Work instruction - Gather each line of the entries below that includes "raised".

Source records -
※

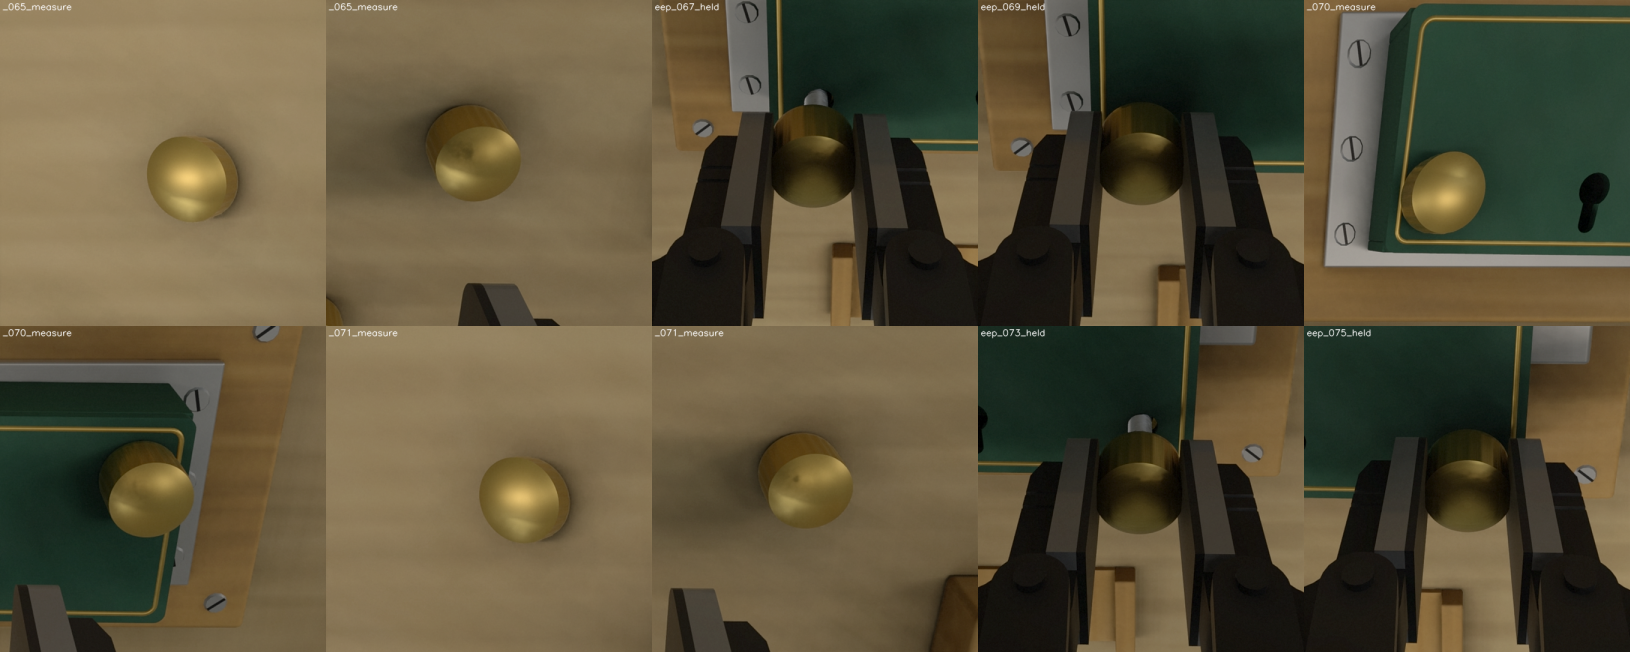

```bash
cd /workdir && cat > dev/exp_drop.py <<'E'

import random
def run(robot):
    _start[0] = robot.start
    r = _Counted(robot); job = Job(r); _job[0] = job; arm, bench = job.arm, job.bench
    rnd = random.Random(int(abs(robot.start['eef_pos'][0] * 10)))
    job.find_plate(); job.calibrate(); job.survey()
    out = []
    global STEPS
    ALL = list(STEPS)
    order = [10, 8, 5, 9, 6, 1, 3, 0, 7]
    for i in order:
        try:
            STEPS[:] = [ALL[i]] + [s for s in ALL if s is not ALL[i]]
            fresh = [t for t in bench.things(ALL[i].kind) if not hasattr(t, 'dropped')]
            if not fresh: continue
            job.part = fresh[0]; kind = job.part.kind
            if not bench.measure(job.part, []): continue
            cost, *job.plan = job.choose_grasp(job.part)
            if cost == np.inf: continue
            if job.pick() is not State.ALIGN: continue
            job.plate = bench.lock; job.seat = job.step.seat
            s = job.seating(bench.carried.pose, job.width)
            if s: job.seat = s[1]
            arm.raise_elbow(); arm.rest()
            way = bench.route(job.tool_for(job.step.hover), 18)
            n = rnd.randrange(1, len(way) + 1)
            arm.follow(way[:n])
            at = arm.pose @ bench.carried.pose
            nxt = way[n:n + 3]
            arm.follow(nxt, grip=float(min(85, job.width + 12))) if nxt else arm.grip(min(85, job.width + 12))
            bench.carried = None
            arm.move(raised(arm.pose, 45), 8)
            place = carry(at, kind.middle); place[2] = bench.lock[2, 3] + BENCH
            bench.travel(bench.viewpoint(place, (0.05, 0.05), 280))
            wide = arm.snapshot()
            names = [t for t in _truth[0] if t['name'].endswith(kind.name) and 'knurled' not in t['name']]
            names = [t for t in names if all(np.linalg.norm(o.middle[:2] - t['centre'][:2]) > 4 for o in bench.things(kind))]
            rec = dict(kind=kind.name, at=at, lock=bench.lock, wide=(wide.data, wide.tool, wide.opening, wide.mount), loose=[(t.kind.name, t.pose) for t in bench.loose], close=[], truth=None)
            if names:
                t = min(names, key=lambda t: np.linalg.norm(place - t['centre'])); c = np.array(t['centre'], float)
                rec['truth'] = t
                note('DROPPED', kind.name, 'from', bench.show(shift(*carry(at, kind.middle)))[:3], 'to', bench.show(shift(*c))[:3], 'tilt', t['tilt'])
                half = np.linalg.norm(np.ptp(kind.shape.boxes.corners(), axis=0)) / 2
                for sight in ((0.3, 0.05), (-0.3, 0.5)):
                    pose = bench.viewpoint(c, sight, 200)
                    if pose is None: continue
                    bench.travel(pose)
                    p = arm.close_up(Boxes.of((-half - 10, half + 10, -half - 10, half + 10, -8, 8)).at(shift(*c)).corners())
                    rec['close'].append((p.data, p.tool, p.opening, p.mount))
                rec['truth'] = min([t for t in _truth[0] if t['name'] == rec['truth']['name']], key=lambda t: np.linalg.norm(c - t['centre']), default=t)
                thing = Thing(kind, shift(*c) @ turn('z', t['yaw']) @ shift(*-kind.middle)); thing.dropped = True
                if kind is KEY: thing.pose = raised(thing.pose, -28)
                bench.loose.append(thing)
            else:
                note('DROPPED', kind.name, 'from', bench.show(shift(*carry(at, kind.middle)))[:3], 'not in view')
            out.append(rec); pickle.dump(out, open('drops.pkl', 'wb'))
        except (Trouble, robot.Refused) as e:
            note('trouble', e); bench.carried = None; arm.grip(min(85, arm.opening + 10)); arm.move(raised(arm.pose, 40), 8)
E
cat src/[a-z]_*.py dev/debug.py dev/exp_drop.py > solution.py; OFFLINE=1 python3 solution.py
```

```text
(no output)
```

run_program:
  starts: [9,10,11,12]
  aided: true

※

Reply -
            arm.move(raised(arm.pose, 45), 8)
                if kind is KEY: thing.pose = raised(thing.pose, -28)
            note('trouble', e); bench.carried = None; arm.grip(min(85, arm.opening + 10)); arm.move(raised(arm.pose, 40), 8)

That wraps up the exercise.